Table_1_Design and selection of optimal ErbB-targeting bispecific antibodies in pancreatic cancer.xlsx

The ErbB family of receptor tyrosine kinases is a primary target for small molecules and antibodies for pancreatic cancer treatment. Nonetheless, the current treatments for this tumor are not optimal due to lack of efficacy, resistance, or toxicity. Here, using the novel BiXAb™ tetravalent format platform, we generated bispecific antibodies against EGFR, HER2, or HER3 by considering rational epitope combinations. We then screened these bispecific antibodies and compared them with the parental single antibodies and antibody pair combinations. The screen readouts included measuring binding to the cognate receptors (mono and bispecificity), intracellular phosphorylation signaling, cell proliferation, apoptosis and receptor expression, and also immune system engagement assays (antibody-dependent cell-mediated cytotoxicity and complement-dependent cytotoxicity). Among the 30 BiXAbs™ tested, we selected 3Patri-1Cetu-Fc, 3Patri-1Matu-Fc and 3Patri-2Trastu-Fc as lead candidates. The in vivo testing of these three highly efficient bispecific antibodies against EGFR and HER2 or HER3 in pre-clinical mouse models of pancreatic cancer showed deep antibody penetration in these dense tumors and robust tumor growth reduction. Application of such semi-rational/semi-empirical approach, which includes various immunological assays to compare pre-selected antibodies and their combinations with bispecific antibodies, represents the first attempt to identify potent bispecific antibodies against ErbB family members in pancreatic cancer.

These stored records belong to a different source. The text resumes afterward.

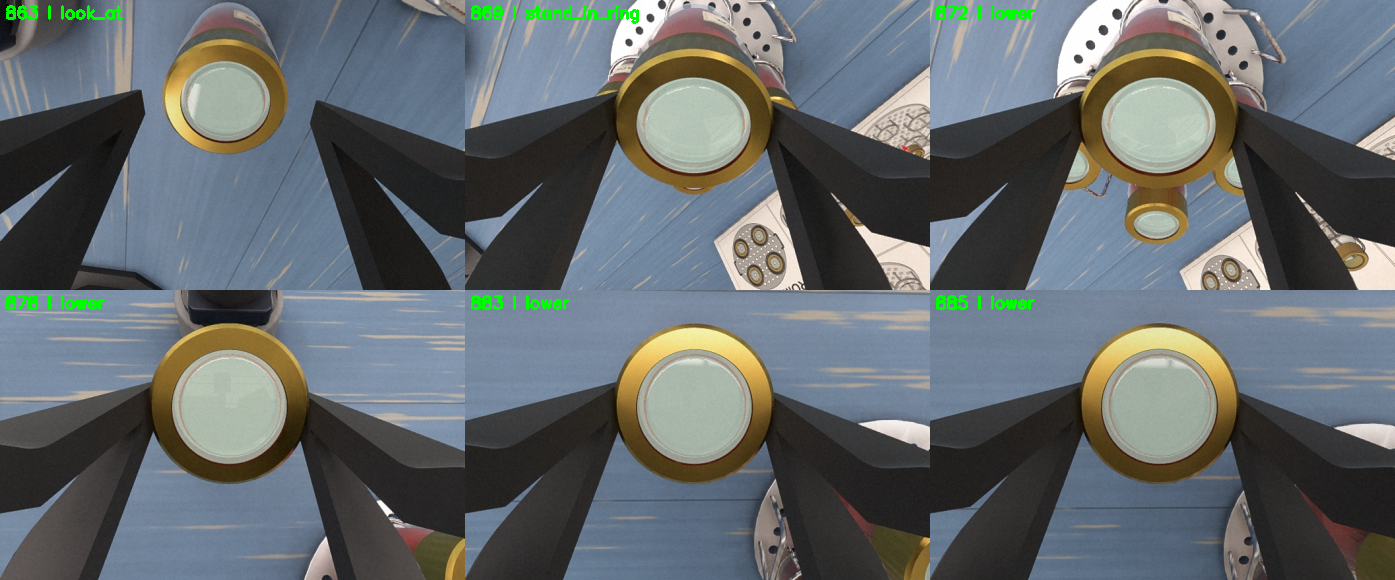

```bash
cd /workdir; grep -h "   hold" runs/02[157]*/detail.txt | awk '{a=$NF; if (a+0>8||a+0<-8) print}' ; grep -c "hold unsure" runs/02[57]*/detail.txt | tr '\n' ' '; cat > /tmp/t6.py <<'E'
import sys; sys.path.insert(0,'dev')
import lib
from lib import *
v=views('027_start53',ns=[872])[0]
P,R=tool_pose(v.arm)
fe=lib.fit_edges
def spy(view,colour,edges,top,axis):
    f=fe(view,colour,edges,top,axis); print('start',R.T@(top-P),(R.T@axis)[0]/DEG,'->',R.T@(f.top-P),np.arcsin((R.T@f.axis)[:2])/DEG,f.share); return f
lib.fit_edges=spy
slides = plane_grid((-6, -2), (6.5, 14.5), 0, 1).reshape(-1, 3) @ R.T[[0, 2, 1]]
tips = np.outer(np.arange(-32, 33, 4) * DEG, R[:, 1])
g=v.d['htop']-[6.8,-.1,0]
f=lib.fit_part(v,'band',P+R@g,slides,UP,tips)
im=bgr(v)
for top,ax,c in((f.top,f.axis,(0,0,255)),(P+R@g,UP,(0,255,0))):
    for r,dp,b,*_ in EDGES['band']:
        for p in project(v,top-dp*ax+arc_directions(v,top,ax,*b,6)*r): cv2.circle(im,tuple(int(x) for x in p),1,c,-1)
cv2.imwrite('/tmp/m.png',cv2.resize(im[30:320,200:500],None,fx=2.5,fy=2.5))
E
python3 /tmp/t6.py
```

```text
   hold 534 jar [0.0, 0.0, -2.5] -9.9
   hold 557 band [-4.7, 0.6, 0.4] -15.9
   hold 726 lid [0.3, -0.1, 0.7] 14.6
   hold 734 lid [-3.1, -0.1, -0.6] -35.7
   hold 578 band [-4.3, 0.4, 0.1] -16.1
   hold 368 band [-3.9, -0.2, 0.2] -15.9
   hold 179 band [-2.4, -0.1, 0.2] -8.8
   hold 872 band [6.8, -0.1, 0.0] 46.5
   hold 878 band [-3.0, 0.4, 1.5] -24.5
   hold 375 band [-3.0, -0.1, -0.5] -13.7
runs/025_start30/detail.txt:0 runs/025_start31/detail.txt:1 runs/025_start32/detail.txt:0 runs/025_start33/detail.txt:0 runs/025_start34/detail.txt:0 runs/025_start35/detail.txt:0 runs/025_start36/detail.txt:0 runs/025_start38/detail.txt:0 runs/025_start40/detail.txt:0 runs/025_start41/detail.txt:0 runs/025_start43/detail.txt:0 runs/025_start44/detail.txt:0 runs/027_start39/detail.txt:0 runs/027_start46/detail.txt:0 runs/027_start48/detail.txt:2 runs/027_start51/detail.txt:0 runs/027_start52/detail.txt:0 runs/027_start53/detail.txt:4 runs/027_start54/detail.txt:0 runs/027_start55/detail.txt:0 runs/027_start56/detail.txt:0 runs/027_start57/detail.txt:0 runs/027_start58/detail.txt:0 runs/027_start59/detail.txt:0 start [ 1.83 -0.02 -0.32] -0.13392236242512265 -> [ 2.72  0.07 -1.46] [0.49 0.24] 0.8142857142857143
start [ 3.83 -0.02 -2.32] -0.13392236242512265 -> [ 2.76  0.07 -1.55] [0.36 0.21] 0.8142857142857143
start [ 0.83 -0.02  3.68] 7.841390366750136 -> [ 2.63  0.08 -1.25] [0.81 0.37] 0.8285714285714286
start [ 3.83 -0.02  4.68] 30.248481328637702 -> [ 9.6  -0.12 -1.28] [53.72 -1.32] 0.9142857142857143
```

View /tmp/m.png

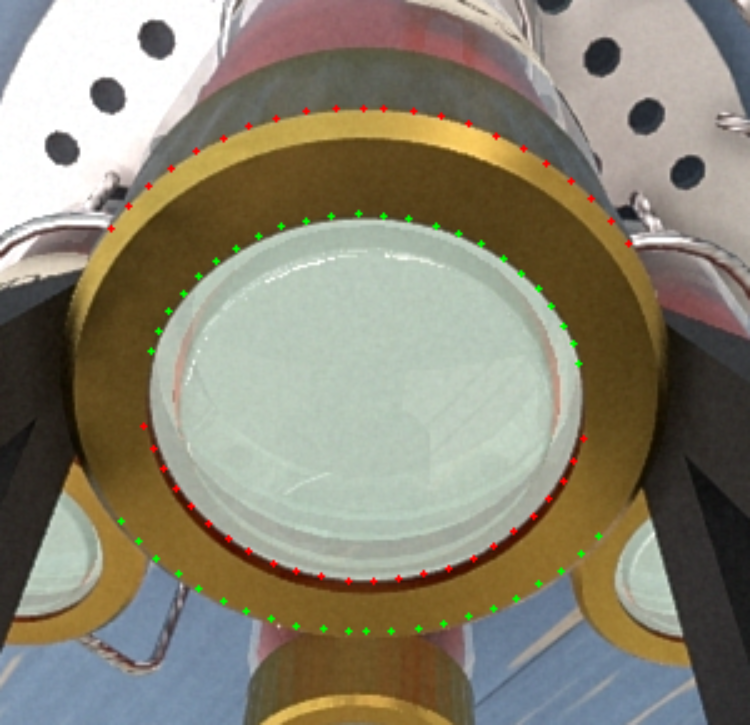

ErbB家族受体酪氨酸激酶（receptor tyrosine kinase, RTK）是胰腺癌治疗中小分子药物与抗体类疗法的首要靶点。然而当前针对该肿瘤的治疗方案仍未达最优，其局限包括疗效不足、耐药性及毒性反应。本研究依托新型BiXAb™四价结构平台，通过合理设计表位组合，制备了针对表皮生长因子受体（epidermal growth factor receptor, EGFR）、人表皮生长因子受体2（human epidermal growth factor receptor 2, HER2）与人表皮生长因子受体3（human epidermal growth factor receptor 3, HER3）的双特异性抗体。随后我们对这些双特异性抗体开展筛选，并与亲本单克隆抗体及抗体配对组合进行性能对比。本次筛选的检测指标涵盖：与同源受体的结合能力（单特异性与双特异性）、细胞内磷酸化信号通路活性、细胞增殖水平、细胞凋亡情况及受体表达量，同时还包含免疫系统介导效应检测，即抗体依赖性细胞介导的细胞毒性（antibody-dependent cell-mediated cytotoxicity, ADCC）与补体依赖性细胞毒性（complement-dependent cytotoxicity, CDC）。在本次测试的30种BiXAbs™中，我们选定3Patri-1Cetu-Fc、3Patri-1Matu-Fc与3Patri-2Trastu-Fc作为核心候选分子。在胰腺癌临床前小鼠模型中，针对EGFR与HER2或HER3的这三款高效双特异性抗体的体内实验结果显示，其可在致密肿瘤组织中实现深度渗透，并可显著抑制肿瘤生长。本研究采用的半理性/半经验研究策略，整合了多种免疫检测手段以对比预选抗体、抗体组合与双特异性抗体的性能，这是首次针对胰腺癌中ErbB家族靶点筛选高效双特异性抗体的探索性研究。